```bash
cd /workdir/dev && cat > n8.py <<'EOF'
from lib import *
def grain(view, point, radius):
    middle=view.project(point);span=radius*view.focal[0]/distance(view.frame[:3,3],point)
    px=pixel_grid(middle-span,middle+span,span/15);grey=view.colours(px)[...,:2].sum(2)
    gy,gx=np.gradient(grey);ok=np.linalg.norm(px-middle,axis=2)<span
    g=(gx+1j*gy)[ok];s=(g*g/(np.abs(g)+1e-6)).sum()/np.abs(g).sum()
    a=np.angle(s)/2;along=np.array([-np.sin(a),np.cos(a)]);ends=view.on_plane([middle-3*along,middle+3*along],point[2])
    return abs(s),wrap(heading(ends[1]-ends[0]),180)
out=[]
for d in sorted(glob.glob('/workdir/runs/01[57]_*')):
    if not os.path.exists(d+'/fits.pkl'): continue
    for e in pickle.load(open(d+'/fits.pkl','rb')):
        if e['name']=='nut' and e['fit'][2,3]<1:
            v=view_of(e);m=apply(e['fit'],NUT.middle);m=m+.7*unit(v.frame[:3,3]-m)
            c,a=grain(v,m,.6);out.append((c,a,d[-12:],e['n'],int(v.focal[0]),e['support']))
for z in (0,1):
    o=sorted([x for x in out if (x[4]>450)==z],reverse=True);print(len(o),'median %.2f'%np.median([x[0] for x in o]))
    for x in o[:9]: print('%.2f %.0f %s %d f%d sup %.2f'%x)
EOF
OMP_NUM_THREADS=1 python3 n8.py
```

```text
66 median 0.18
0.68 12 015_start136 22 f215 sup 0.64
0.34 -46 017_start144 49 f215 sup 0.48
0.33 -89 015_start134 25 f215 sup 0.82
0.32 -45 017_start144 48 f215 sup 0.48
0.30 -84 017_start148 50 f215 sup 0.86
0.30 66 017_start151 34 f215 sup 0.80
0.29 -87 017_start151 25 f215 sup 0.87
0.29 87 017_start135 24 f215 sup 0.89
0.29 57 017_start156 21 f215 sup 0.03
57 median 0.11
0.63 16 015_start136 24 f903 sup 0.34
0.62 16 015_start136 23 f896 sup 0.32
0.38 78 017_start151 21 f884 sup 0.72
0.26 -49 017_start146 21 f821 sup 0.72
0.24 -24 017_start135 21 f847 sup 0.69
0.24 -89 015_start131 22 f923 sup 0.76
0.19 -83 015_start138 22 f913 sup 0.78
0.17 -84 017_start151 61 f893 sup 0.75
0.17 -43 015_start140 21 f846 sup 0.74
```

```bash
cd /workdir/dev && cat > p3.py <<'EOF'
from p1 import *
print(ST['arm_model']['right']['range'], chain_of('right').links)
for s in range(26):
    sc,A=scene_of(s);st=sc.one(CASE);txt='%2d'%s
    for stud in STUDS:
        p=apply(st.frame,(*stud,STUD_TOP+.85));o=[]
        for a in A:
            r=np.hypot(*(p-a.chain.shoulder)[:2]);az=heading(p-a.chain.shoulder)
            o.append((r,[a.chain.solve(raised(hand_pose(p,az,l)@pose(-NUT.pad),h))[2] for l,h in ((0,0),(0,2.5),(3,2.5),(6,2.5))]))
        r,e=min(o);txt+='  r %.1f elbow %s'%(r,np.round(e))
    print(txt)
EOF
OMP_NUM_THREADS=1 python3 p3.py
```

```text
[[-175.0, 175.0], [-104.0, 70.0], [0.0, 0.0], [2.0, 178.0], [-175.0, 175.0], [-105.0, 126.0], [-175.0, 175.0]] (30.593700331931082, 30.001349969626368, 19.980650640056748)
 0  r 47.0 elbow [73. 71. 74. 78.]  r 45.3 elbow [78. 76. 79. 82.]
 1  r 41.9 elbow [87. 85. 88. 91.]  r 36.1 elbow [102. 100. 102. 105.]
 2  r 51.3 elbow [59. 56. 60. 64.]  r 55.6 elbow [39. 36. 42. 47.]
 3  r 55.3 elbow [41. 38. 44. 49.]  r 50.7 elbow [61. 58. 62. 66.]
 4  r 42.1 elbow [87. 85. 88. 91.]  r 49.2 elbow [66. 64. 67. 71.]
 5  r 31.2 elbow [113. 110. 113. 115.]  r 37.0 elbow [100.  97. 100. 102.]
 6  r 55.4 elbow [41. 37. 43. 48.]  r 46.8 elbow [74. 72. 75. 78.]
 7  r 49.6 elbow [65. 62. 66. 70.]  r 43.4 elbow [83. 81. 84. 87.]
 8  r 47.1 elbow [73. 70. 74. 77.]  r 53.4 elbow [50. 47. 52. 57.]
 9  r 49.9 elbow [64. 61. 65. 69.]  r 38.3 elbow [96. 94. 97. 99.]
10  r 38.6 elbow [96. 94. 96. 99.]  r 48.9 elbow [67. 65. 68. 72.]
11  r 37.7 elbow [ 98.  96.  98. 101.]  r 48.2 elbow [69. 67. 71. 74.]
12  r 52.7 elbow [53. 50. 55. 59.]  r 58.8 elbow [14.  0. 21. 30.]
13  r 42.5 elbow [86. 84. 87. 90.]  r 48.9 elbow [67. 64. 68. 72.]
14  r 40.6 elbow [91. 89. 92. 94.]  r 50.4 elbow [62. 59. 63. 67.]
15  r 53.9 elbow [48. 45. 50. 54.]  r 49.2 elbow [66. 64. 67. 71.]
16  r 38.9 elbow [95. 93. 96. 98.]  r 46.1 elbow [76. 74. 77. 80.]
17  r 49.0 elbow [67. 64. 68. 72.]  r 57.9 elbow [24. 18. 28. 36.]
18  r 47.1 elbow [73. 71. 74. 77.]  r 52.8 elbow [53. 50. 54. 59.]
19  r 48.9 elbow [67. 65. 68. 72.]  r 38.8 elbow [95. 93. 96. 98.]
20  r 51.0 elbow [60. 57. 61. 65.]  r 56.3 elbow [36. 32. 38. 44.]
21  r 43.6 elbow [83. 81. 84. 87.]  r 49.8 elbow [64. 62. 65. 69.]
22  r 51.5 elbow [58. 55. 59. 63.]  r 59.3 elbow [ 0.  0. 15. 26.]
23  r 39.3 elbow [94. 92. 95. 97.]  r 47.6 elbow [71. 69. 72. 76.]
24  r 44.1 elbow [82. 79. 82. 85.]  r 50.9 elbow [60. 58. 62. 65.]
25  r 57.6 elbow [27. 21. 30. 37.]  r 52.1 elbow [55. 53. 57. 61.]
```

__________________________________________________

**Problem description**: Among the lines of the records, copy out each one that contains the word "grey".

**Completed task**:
    px=pixel_grid(middle-span,middle+span,span/15);grey=view.colours(px)[...,:2].sum(2)
    gy,gx=np.gradient(grey);ok=np.linalg.norm(px-middle,axis=2)<span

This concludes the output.